Mother Nature has impeccable timing.
Just a couple of weeks before newly elected Rome city commissioners were to be sworn in, some eight inches of rain fell on Rome and North Georgia, raising Rome’s three rivers to heights not seen since the 1990s.
It was as if she was casting her own ballot on the issue that motivated Rome voters in the November election, leading to the removal of one long-time city commissioner and the election of two new commissioners.
That issue, of course, is whether or not a large tract of city-owned floodplain and wetlands surrounding Burwell Creek and adjacent to Riverside Parkway should be filled and developed into a strip mall dubbed “CityCenter.”
The rain that fell lifted the Oostanaula River to nearly 30 feet — the biggest flood since March 1990. Floodwater spilled out of the river’s banks, covering Ridge Ferry Park, and creeping into the fields, pastures and yards of property owners in low-lying areas. Thankfully, there was limited serious property damage.
If not for Rome’s levee system and the dams at Carters and Allatoona lakes, it could have been much worse.
As for the city’s Burwell Creek property, it filled as did the rest of the area’s still undeveloped floodplain. If not for these places, it could have been much worse.
How much water does the 50 acres of floodplain adjacent to Burwell Creek hold? Lots! During the peak of the flood, portions of the proposed CityCenter development site were under at least 14 feet of water. By conservative estimates, the area held more than 130 million gallons of water at that flood level — enough to fill nearly 200 Olympic-sized swimming pools.
And, this flood was by no means the “big one.” During Rome’s worst flood on record, the Oostanaula topped out at 40 feet, and even since the construction of Carters Dam upstream in 1977, the Oostanaula has reached above 30 feet three times.
In fact, the Burwell Creek floodplain begins filling at river elevations of just 16 feet, a high water mark that happens regularly. Since 2009, the Burwell Creek floodplain has filled on at least 50 occasions.
Remember, this is the very place hometown developers Ledbetter Properties want to build a strip mall. To keep their retail center dry, they’ll have to fill those 50 acres with at least 20 feet of dirt. Once built, floodwater will instead be routed to giant holding ponds adjacent to the retail center
Will these holding ponds protect us during the “big one?” if engineered on a grand scale correctly, presumably so.
However, the better question to ask is: Should the city support and even finance this engineering when it could preserve the property and the important services it provides that were so clearly illustrated during the “Holiday Flood of 2015.”

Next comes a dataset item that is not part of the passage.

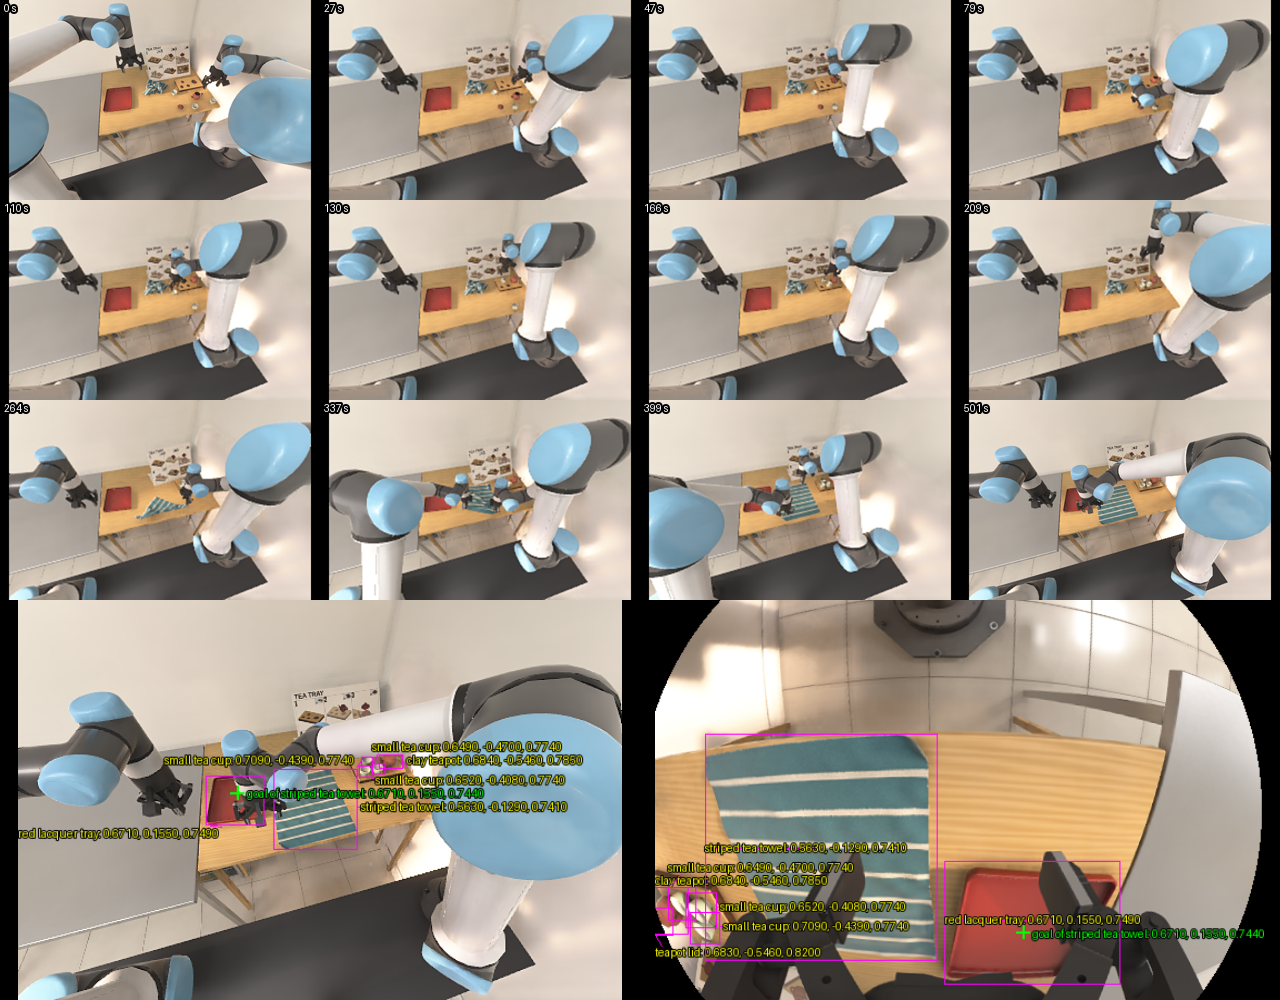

In November, Rome voters sent a clear message to the City Commission with more than 60 percent of the vote cast in support of preserving this land. An online poll performed by this newspaper following the election showed 85 percent support for preserving “Rome’s Central Park.” Even developers that last September were considering building an apartment complex overlooking Burwell Creek have now cast their lot elsewhere.
Though Mother Nature has cast her vote, she doesn’t have the final say. Only the Rome City Commission can prevent the destruction of the city’s Burwell Creek floodplain and wetlands. If the election results didn’t speak to them, perhaps the flood did.
Chad M. Johnfroe is president of the Coosa River Basin Initiative board of directors.